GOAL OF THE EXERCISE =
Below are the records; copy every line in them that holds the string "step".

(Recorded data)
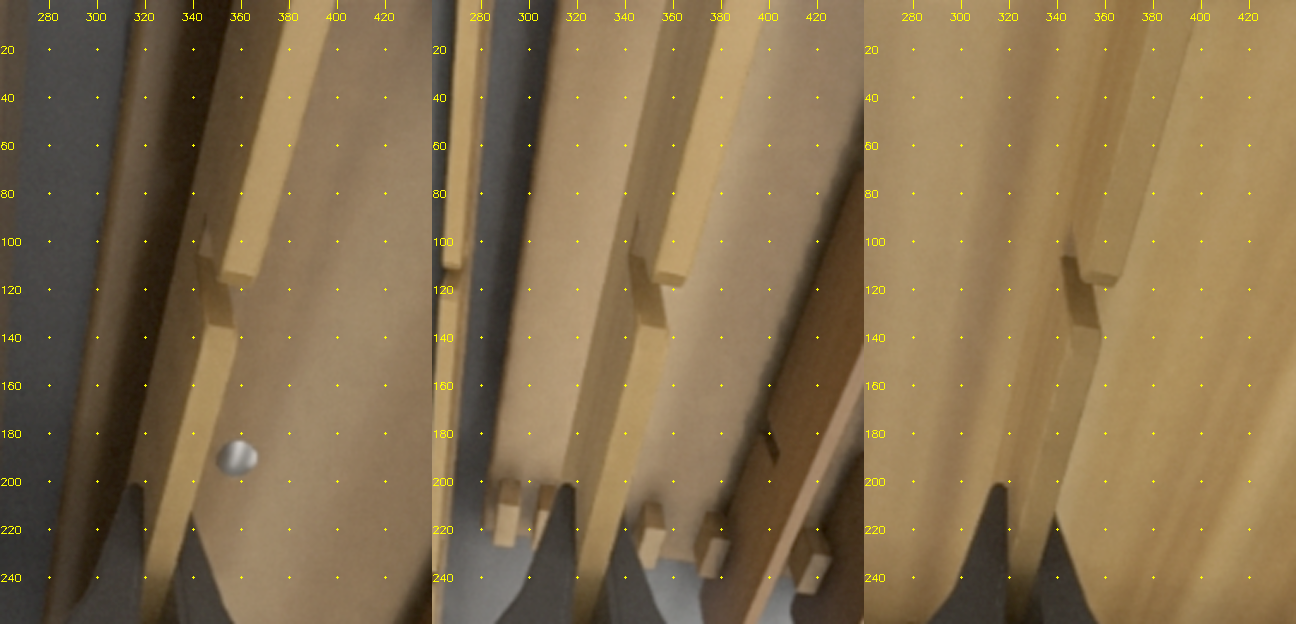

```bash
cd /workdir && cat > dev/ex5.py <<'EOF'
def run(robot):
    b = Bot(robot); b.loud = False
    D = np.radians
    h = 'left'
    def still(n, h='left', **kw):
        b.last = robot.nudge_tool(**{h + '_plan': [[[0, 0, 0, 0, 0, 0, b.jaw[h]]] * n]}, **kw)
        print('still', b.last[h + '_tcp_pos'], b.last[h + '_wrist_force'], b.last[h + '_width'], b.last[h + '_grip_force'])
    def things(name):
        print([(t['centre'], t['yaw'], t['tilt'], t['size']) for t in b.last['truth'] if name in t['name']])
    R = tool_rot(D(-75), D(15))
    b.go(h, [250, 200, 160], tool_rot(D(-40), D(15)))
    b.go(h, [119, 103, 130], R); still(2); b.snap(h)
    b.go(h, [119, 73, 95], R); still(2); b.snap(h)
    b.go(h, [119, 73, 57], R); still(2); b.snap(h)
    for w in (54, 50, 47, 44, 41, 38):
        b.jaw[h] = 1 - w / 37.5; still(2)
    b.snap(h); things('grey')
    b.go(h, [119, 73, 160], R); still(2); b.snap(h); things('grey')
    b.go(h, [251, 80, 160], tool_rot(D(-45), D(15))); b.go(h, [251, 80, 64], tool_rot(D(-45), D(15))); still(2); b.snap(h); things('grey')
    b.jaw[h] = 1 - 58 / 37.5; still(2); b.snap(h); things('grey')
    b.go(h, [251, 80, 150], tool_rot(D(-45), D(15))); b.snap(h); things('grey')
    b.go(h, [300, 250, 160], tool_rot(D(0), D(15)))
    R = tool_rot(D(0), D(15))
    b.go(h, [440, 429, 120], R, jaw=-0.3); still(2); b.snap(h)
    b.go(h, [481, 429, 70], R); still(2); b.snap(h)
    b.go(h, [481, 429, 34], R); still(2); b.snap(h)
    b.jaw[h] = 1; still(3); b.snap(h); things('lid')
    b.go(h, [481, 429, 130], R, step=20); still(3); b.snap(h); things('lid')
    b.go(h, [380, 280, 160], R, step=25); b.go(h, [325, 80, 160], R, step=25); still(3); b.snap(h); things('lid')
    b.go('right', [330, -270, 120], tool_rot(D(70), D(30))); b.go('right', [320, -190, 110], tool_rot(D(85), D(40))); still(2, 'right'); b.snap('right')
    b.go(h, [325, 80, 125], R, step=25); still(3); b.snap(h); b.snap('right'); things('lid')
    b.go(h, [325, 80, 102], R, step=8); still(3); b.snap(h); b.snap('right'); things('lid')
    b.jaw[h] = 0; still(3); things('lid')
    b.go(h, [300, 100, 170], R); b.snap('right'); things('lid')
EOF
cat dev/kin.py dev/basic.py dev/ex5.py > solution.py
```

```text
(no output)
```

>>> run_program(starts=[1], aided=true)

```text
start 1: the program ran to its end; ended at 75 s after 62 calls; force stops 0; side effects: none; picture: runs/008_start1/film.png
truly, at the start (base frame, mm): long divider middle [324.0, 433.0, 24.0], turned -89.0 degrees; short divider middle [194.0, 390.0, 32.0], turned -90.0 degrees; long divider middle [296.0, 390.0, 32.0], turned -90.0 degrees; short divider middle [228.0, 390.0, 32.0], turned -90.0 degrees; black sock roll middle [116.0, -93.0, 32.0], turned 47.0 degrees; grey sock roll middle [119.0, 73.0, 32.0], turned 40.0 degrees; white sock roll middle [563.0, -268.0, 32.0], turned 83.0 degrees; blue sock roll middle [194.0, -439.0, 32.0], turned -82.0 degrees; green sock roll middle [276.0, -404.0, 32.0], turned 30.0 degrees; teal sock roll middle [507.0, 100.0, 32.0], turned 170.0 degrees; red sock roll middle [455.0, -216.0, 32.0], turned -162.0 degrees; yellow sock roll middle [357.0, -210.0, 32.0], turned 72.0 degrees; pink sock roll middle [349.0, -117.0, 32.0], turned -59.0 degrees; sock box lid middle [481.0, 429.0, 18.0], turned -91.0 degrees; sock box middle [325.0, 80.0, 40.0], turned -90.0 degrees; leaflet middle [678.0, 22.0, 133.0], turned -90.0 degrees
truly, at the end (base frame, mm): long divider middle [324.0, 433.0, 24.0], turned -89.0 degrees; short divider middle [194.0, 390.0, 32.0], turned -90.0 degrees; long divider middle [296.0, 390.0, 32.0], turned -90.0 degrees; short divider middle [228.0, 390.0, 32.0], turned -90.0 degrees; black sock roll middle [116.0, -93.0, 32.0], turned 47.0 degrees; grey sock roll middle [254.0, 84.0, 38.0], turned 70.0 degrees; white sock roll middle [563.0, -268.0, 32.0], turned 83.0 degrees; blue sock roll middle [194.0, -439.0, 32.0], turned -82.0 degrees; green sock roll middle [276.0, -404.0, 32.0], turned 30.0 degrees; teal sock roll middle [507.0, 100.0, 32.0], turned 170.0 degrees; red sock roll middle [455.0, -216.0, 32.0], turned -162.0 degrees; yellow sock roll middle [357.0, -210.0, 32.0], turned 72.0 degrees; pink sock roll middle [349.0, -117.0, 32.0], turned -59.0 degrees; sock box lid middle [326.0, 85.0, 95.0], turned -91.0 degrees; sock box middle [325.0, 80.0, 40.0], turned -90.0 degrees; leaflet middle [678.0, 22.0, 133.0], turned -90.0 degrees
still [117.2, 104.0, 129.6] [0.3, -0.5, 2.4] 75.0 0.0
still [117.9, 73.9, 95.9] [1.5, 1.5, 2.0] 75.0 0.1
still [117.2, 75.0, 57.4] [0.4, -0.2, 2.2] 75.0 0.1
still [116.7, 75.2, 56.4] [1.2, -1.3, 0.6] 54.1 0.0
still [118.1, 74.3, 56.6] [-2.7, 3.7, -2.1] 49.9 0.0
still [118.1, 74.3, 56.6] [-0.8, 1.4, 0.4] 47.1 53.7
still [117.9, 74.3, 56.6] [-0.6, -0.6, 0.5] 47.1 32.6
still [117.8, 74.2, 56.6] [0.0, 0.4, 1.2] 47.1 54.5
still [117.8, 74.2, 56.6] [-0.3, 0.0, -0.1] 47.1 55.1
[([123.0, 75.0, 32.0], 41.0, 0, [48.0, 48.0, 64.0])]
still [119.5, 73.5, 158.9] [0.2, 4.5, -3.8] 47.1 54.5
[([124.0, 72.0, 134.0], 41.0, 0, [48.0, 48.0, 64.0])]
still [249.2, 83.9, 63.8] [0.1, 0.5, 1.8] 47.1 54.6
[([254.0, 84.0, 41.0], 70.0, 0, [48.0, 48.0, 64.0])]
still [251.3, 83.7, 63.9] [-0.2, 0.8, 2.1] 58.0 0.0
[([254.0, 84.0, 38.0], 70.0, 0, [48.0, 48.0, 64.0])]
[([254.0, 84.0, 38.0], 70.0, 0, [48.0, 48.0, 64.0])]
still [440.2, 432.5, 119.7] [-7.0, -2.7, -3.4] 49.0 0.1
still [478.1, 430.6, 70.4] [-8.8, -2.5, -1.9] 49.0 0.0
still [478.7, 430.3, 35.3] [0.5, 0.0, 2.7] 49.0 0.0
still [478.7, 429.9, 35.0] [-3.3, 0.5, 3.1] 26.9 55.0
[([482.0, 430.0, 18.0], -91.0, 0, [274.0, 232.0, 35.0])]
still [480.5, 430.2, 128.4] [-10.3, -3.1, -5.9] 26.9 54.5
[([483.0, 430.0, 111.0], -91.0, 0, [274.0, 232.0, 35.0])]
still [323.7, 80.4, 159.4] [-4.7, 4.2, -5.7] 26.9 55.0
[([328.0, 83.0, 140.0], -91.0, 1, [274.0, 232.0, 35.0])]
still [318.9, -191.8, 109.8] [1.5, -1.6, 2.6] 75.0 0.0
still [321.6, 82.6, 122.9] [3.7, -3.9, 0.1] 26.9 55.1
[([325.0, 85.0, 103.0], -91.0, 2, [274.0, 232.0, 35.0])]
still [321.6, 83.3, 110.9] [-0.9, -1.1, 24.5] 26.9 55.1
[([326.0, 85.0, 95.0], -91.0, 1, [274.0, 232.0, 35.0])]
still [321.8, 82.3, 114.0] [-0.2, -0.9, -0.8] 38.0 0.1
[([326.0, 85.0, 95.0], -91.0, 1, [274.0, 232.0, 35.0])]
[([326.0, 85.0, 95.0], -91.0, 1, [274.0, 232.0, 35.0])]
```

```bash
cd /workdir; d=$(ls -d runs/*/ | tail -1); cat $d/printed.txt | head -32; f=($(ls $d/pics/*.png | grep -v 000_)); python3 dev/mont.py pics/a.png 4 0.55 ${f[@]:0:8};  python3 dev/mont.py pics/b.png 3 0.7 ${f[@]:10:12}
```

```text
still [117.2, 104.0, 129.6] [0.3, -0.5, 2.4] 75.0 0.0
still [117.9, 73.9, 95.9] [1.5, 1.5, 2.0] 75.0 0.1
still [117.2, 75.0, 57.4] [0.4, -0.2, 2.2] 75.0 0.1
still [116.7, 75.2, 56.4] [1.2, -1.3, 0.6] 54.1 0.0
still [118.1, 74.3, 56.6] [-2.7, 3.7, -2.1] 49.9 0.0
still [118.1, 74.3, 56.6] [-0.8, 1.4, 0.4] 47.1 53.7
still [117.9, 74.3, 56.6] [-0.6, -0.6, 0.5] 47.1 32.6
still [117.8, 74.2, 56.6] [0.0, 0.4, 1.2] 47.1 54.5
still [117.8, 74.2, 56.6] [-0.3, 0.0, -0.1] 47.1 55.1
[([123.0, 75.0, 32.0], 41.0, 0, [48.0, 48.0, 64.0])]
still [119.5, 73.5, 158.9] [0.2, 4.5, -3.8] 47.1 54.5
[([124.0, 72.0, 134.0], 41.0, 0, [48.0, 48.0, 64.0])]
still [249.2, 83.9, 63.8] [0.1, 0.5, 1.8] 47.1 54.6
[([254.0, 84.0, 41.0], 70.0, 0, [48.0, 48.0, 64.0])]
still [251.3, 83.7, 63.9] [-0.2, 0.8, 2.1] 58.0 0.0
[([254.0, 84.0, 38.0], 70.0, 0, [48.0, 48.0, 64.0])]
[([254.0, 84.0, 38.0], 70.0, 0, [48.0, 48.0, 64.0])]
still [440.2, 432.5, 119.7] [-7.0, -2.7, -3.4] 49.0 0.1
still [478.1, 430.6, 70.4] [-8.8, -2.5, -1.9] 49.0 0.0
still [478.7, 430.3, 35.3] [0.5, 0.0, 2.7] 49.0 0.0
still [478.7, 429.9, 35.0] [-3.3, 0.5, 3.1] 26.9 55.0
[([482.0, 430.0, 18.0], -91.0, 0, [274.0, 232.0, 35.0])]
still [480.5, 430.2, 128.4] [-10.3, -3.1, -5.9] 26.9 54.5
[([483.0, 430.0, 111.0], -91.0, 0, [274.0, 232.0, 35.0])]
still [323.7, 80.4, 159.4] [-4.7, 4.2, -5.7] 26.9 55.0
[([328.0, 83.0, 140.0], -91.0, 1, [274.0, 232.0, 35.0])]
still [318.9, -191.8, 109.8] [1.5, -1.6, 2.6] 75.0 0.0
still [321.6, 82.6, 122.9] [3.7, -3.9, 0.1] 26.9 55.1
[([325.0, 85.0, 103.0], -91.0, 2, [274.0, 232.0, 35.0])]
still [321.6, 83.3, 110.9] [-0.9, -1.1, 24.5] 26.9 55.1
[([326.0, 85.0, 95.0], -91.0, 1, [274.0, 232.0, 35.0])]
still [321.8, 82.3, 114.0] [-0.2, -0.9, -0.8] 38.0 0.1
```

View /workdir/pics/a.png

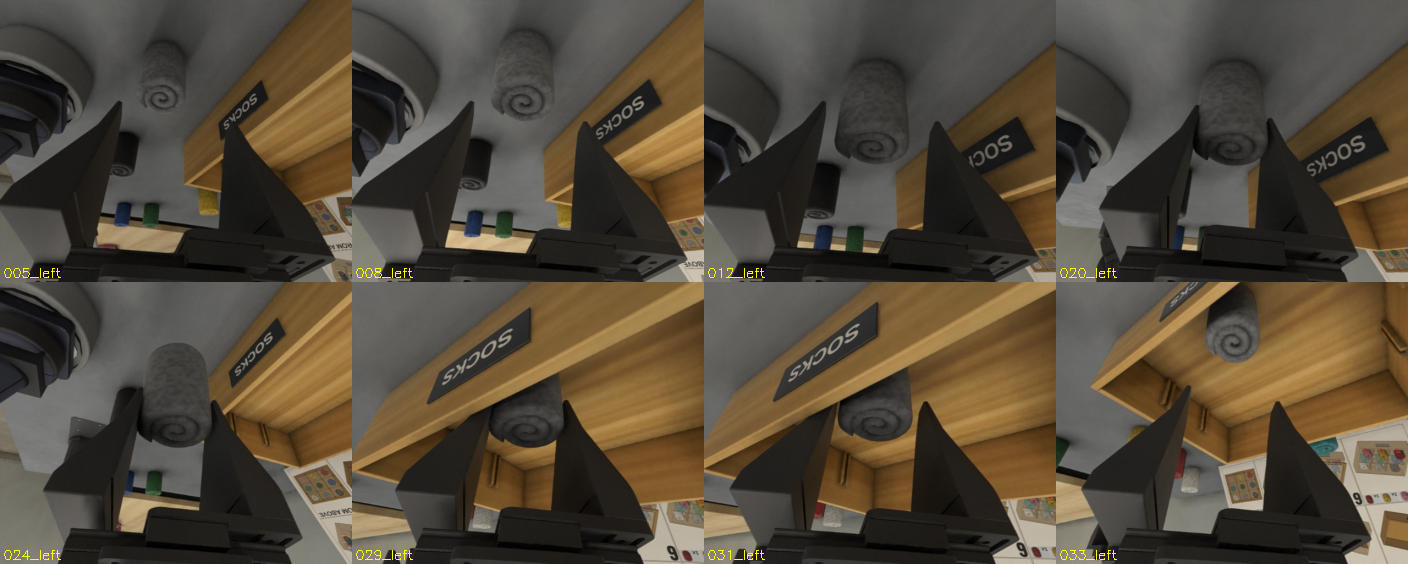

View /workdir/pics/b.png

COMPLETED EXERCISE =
    b.go(h, [481, 429, 130], R, step=20); still(3); b.snap(h); things('lid')
    b.go(h, [380, 280, 160], R, step=25); b.go(h, [325, 80, 160], R, step=25); still(3); b.snap(h); things('lid')
    b.go(h, [325, 80, 125], R, step=25); still(3); b.snap(h); b.snap('right'); things('lid')
    b.go(h, [325, 80, 102], R, step=8); still(3); b.snap(h); b.snap('right'); things('lid')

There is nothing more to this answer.